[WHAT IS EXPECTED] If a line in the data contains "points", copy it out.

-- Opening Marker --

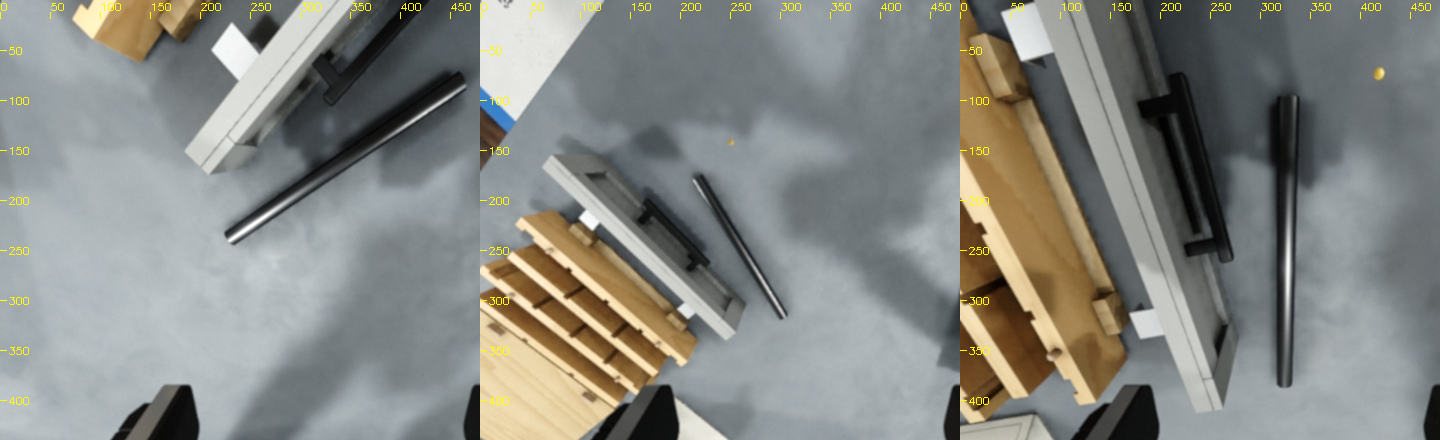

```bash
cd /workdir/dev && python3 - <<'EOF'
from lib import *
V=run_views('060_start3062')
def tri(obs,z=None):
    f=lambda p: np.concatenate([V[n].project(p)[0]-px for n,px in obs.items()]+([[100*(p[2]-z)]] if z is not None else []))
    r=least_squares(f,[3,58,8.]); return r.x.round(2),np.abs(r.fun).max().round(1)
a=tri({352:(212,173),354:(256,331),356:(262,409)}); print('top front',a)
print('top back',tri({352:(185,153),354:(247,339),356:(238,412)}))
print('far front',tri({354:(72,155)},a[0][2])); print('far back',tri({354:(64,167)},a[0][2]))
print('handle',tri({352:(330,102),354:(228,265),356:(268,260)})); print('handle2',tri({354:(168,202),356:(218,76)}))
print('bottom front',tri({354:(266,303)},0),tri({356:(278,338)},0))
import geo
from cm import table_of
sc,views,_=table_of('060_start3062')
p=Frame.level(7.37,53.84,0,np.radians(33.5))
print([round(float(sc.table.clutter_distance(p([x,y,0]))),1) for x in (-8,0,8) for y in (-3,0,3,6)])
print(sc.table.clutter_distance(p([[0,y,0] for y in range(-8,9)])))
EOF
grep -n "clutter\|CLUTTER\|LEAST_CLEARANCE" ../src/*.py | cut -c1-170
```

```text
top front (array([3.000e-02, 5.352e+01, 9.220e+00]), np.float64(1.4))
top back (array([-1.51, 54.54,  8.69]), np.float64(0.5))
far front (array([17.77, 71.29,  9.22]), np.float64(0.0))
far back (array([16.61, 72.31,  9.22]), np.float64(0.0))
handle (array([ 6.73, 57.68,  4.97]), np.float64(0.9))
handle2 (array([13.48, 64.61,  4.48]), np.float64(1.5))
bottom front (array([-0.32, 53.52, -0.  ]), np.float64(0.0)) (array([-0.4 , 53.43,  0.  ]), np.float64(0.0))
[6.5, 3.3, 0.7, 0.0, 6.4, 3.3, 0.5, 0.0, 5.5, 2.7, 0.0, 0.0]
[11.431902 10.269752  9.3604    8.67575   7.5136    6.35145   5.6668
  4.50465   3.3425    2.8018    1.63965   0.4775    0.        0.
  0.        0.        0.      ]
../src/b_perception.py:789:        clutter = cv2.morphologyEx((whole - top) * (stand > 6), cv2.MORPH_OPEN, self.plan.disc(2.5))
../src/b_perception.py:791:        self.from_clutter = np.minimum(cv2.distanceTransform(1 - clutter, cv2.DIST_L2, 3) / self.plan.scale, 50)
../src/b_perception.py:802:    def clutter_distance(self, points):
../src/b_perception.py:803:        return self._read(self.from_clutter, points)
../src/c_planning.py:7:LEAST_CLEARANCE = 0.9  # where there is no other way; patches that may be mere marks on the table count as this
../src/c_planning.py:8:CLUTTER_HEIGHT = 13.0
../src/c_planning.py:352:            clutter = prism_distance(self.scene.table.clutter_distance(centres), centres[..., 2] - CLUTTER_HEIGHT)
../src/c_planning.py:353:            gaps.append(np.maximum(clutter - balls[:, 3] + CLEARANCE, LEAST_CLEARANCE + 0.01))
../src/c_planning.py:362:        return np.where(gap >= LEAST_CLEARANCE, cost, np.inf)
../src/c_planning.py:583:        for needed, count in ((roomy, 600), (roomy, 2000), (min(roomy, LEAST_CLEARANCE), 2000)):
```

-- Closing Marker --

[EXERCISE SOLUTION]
../src/b_perception.py:802:    def clutter_distance(self, points):
../src/b_perception.py:803:        return self._read(self.from_clutter, points)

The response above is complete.